Artykuły

Dominika Kluźniak o Madame de Sade i Pippi

- Moją intuicją jest, że Renée nie chciała stać się tylko ofiarą złej sławy męża. Myślę, że nie chciałaby usłyszeć o sobie: "biedna madame de Sade". Nie wiem, czy to jest zgodne z faktami, ale na tym polega urok pracy nad rolą - mówi aktorka Dominika Kluźniak o pracy nad spektaklem "Madame de Sade" w reż. Macieja Prusa w Teatrze Narodowym w Warszawie.
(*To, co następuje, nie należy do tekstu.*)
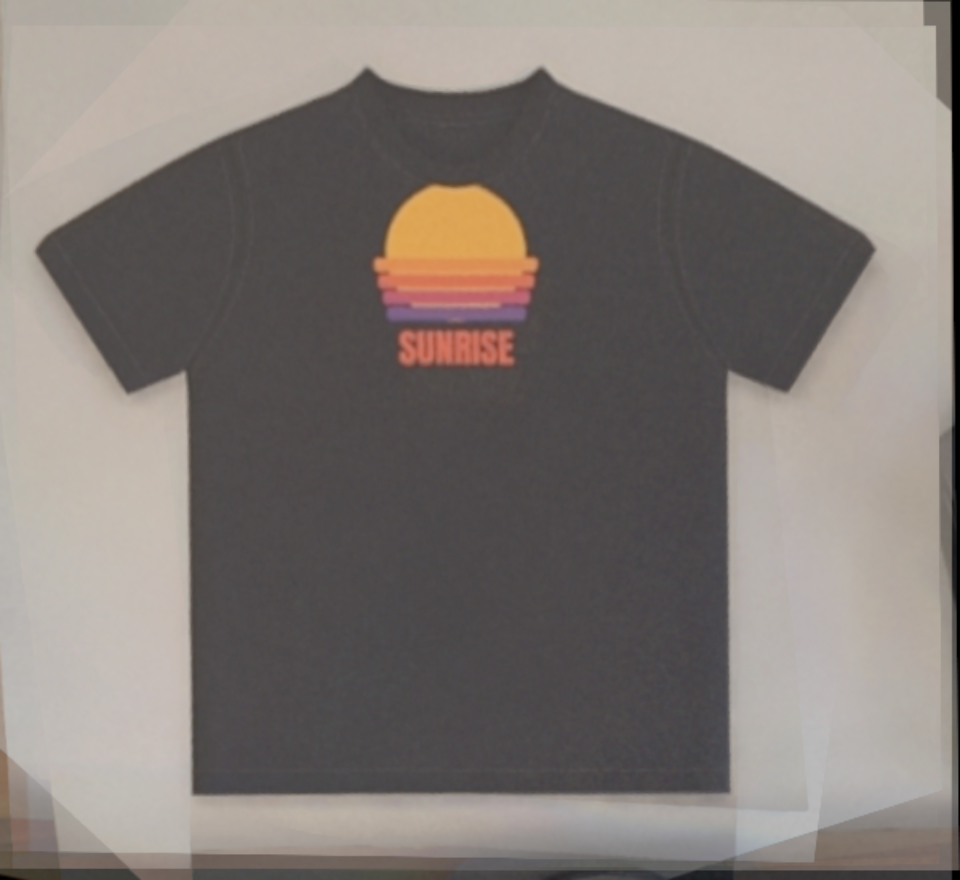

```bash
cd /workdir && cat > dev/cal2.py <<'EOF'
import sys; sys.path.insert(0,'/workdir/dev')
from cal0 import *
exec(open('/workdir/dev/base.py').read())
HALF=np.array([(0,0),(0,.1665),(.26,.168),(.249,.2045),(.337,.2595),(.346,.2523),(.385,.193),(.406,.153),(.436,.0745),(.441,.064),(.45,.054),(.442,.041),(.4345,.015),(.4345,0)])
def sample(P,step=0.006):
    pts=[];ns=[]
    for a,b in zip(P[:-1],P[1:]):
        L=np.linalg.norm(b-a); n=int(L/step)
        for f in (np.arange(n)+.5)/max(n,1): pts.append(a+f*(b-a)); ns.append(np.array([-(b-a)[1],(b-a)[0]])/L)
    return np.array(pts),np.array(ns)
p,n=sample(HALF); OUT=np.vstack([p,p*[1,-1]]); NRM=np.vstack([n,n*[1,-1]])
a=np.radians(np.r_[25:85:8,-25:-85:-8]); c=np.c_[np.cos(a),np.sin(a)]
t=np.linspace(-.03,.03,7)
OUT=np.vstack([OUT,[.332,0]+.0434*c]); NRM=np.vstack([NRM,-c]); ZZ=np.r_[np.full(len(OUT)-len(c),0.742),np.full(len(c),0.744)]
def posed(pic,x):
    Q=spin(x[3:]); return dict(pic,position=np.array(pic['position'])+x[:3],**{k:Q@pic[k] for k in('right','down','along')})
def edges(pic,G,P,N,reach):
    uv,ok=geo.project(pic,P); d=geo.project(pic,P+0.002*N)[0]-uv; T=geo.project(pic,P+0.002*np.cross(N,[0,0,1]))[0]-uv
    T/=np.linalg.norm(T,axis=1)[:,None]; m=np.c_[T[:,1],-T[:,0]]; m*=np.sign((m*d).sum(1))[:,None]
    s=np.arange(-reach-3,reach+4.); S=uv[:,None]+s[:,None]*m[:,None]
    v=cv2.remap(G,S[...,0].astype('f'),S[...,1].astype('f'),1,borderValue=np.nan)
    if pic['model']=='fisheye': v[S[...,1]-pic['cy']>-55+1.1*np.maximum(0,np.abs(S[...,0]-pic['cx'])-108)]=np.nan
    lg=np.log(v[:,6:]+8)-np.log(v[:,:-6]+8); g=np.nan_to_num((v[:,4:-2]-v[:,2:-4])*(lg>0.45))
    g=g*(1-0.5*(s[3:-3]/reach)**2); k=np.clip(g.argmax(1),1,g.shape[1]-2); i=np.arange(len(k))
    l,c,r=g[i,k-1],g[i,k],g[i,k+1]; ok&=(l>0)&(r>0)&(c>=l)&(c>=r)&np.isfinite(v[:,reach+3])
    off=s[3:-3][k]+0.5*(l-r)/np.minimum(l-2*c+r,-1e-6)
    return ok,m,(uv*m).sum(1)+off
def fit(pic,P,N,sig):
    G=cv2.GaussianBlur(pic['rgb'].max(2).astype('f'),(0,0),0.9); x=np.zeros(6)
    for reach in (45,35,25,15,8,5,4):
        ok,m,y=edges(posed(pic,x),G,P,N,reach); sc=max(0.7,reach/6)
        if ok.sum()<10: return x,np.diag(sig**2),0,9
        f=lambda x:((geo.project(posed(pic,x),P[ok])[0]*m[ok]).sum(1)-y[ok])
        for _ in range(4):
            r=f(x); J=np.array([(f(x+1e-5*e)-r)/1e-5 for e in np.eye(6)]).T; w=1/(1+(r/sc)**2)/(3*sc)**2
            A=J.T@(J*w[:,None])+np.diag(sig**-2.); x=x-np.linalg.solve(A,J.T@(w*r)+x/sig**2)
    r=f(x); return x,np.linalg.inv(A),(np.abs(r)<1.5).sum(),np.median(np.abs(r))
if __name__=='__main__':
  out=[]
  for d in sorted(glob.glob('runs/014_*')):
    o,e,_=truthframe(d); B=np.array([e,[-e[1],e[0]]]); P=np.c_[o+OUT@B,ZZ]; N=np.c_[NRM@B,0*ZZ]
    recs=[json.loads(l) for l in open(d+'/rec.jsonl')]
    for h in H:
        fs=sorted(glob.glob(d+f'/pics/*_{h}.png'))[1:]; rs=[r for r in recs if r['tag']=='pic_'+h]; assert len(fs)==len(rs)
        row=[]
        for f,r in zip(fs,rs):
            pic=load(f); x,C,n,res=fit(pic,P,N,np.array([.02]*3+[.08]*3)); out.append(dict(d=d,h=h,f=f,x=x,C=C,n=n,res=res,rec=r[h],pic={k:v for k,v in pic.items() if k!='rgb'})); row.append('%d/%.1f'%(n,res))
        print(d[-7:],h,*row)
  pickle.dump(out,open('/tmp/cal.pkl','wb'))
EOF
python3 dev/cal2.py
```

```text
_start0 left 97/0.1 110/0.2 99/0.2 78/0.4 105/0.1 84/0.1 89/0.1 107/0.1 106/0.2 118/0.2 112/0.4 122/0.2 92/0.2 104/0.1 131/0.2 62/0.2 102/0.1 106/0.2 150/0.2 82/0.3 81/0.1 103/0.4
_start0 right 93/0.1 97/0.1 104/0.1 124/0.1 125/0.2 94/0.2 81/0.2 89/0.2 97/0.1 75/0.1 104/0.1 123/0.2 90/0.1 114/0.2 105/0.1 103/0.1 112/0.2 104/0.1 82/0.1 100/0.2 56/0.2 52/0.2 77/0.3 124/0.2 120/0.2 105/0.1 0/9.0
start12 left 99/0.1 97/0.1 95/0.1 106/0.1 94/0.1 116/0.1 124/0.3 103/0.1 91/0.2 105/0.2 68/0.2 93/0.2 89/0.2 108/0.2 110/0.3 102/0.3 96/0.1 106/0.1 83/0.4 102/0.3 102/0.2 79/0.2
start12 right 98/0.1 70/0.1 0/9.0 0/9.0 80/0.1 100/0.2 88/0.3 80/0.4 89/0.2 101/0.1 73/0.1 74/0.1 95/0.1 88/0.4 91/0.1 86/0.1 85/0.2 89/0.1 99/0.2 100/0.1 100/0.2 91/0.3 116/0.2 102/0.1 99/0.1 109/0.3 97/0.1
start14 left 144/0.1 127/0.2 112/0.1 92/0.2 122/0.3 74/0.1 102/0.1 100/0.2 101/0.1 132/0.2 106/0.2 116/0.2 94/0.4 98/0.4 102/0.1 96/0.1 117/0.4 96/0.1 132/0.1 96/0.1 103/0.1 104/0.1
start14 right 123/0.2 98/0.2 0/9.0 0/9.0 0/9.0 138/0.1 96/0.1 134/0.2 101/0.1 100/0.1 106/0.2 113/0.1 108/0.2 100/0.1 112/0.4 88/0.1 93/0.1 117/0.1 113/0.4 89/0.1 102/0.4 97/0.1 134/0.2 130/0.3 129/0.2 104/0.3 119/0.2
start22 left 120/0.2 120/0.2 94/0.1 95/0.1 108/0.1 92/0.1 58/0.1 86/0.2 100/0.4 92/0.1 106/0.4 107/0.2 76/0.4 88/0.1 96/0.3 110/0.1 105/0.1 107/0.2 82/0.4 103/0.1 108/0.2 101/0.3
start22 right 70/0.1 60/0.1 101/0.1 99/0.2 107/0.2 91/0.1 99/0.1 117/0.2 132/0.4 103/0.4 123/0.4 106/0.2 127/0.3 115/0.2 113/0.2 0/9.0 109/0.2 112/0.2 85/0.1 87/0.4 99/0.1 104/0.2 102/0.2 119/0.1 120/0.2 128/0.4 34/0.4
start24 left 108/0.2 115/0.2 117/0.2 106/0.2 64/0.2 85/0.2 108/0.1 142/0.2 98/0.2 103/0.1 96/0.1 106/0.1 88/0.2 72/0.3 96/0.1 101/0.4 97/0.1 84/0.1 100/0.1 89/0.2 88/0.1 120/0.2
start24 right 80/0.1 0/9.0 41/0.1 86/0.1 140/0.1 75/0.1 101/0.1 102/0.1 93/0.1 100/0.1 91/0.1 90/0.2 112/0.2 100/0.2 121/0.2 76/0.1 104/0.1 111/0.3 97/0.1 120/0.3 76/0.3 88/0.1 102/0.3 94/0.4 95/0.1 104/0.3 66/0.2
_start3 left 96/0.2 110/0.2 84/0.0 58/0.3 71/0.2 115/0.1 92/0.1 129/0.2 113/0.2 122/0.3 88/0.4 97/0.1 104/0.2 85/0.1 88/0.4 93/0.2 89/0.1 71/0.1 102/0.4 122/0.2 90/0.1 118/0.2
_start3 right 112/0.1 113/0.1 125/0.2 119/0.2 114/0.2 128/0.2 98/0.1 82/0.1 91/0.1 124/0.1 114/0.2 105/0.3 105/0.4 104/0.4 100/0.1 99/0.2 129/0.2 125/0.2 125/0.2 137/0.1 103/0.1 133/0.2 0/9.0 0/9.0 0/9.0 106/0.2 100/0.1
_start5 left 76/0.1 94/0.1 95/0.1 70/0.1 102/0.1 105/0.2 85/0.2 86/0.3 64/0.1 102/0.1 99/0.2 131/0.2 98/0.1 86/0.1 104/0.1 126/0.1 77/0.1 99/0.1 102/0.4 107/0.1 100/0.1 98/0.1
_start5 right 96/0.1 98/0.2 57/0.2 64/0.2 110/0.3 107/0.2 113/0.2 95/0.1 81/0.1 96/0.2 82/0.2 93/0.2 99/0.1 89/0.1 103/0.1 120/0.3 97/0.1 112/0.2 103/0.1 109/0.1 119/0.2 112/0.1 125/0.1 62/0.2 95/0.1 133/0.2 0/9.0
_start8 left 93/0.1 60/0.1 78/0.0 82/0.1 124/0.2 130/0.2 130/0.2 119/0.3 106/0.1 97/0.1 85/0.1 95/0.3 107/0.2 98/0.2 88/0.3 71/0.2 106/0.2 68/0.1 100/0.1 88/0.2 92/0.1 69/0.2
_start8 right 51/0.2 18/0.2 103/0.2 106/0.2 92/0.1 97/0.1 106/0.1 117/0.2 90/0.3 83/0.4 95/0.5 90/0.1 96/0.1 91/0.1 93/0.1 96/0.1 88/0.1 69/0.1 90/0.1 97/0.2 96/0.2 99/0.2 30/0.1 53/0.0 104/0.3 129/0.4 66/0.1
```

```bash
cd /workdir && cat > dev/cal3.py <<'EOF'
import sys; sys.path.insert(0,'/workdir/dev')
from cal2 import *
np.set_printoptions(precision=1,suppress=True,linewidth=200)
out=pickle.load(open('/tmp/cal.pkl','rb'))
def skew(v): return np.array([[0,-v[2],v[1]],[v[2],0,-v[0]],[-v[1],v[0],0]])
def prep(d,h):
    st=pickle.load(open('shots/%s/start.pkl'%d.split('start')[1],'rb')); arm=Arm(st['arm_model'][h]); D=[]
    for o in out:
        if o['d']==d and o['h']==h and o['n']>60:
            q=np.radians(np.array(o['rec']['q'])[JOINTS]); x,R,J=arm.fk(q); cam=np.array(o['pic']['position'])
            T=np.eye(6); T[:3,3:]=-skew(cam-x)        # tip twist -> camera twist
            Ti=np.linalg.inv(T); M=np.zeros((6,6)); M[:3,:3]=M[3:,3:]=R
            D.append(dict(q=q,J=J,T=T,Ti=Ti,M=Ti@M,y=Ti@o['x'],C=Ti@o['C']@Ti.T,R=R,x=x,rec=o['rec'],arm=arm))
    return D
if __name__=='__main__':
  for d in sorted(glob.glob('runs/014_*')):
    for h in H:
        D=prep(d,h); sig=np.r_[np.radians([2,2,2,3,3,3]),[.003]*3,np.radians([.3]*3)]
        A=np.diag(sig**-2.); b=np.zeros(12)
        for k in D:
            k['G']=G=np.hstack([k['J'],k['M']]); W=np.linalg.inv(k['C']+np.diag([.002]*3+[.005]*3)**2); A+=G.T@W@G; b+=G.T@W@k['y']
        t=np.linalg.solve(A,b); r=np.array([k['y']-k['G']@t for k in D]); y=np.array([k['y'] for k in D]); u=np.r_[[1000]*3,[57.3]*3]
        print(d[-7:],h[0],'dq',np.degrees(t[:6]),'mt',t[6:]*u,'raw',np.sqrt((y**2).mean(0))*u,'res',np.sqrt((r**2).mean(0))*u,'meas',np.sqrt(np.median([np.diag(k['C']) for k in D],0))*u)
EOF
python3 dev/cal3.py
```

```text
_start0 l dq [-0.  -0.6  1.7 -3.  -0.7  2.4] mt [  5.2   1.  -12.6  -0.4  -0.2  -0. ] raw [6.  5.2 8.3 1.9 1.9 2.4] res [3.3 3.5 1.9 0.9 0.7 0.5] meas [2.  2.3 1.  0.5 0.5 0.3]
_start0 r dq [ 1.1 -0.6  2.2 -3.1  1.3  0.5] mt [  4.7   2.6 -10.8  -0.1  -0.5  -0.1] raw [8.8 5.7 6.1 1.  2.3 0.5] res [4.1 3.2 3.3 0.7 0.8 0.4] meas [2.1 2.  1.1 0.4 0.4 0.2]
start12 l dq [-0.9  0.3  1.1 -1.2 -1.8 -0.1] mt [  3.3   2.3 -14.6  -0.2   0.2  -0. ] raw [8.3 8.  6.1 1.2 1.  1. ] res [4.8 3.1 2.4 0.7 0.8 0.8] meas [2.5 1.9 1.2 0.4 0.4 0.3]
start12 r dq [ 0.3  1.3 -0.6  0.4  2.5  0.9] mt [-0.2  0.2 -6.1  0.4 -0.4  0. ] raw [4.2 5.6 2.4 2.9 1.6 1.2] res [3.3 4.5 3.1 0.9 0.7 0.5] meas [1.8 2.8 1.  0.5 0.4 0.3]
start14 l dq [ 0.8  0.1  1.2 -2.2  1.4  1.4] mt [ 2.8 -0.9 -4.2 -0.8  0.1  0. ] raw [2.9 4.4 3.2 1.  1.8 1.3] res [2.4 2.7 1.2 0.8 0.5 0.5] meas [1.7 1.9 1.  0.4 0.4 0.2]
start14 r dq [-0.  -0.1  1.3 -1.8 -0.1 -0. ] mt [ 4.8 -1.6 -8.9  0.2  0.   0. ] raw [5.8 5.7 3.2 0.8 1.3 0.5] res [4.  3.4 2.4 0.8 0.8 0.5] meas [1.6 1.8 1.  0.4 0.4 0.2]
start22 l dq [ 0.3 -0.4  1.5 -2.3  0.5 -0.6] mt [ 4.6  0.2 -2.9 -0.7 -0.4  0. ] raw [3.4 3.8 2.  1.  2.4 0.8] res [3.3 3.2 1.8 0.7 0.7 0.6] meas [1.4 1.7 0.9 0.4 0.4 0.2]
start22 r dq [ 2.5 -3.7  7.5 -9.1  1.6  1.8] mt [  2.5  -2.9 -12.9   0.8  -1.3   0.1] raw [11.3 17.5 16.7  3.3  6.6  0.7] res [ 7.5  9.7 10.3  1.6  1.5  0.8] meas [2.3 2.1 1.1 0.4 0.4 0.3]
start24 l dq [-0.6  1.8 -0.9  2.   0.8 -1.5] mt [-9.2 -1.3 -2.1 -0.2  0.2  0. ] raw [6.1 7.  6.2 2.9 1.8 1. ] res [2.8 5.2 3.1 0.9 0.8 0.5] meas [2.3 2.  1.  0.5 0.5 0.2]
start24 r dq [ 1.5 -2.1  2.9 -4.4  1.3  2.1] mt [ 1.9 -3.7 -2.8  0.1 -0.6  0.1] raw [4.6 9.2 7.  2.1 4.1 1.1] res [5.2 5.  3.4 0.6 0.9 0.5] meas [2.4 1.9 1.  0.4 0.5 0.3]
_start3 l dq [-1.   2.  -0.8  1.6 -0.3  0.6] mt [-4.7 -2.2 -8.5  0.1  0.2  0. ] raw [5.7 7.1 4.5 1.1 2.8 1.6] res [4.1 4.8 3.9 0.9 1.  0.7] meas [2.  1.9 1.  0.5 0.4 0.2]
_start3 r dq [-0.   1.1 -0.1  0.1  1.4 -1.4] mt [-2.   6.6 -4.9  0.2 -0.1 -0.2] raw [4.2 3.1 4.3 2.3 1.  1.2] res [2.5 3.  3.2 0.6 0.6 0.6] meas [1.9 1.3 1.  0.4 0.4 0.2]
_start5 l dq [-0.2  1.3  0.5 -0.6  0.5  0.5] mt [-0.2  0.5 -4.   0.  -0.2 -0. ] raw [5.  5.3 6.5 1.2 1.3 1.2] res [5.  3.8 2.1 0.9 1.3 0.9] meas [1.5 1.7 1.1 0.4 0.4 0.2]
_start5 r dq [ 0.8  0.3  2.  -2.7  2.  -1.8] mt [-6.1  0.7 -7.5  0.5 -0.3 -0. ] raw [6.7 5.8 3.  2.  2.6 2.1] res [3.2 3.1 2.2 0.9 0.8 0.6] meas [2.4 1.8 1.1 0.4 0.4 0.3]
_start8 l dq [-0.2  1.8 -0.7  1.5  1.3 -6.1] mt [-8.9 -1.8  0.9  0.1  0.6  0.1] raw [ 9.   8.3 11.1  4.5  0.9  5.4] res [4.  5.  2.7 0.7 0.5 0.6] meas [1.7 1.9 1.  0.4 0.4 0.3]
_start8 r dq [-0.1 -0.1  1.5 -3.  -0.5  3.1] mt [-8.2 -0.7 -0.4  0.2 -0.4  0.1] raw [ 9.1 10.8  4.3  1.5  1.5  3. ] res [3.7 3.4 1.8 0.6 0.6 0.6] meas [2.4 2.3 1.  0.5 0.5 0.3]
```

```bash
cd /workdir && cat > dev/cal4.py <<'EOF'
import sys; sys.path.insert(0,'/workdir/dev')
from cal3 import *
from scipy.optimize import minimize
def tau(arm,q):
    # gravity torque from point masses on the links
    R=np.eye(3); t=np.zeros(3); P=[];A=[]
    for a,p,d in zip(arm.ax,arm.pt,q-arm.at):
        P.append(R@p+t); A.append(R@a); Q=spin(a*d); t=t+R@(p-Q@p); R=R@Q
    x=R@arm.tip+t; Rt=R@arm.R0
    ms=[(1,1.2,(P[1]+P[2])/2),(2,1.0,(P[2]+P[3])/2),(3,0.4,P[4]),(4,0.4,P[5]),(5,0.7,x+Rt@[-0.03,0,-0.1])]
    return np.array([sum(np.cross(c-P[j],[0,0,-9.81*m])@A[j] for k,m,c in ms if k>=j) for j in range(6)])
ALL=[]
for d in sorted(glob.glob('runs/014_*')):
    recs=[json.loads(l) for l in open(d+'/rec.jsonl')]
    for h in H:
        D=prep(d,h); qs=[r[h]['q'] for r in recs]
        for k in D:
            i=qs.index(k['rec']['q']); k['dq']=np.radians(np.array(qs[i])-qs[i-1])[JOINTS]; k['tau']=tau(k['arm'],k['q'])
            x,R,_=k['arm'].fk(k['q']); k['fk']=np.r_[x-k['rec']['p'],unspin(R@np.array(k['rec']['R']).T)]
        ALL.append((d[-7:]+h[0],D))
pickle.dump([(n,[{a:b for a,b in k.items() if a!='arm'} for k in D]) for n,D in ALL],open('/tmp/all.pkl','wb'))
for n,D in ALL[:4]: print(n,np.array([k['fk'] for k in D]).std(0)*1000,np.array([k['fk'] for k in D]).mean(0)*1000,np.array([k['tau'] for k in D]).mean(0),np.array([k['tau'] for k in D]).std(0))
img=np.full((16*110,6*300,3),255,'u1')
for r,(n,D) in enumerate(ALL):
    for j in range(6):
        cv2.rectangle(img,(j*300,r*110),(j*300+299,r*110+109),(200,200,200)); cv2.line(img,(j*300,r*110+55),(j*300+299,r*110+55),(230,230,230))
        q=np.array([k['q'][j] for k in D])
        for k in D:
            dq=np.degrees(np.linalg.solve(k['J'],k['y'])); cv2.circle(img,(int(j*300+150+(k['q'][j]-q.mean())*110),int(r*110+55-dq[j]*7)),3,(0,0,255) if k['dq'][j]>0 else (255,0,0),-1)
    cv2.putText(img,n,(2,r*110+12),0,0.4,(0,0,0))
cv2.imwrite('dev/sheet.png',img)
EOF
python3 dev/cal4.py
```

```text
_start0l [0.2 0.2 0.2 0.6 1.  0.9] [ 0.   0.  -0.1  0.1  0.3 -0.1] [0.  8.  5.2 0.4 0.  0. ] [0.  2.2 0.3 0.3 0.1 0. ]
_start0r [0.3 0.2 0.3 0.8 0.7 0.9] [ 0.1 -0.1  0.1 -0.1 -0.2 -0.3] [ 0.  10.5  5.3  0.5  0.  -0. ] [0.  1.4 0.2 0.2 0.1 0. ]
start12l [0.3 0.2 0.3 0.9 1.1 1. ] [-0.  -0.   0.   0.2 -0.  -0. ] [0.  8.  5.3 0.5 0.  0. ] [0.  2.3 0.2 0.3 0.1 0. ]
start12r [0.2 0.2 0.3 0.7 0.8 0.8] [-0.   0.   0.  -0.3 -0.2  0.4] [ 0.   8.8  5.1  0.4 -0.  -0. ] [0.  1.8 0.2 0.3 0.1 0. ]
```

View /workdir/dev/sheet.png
Serca widzów podbiła jako Pippi Pończoszanka w spektaklu Agnieszki Glińskiej w Teatrze Dramatycznym. I choć później zagrała wiele innych ról, to Fizia do niej powraca, nawet na próbach "Madame de Sade". W Teatrze Narodowym przygotowuje się do roli markizy de Sade, żony słynnego libertyna w spektaklu Macieja Prusa. Premiera w sobotę 16 kwietnia.

Izabela Szymańska: Czym uwodził kobiety markiz de Sade?

Dominika Kluźniak: Był nie tylko libertynem, człowiekiem, który używał życia, ale w późniejszych dziełach literackich podejmował próby filozoficznego rozprawienia się z tym doświadczeniem. Na scenie markiza nie ma, jest sześć kobiet. Razem z reżyserem Maciejem Prusem kładziemy nacisk na to, by pokazać, co łączyło go z każdą z nich. Myślę, że musiał być charyzmatycznym mężczyzną. Renée, czyli madame de Sade, przeżyła z nim 20 lat, zanim zdecydowała się odejść; urodziła mu trójkę dzieci i jednocześnie zdawała sobie sprawę, jak wygląda jego życie, zresztą trudno było to ukryć, wszyscy wiedzieli, ile razy przebywał w więzieniu i dlaczego.

Co sprawiło, że jednak z nim została? Konwenanse tamtych czasów czy może pożądanie, które jest przecież strasznie mocną siłą?

- W żadnych źródłach nie ma istotnego powodu; myślę, że konwenanse nim nie były. Mówi się, że w dzisiejszych czasach rozwód jest łatwy, ale wtedy też nie był czymś niezwykłym - jeśli mąż hańbił honor rodziny, to można było się rozstać. Jego teściowa wręcz domagała się separacji.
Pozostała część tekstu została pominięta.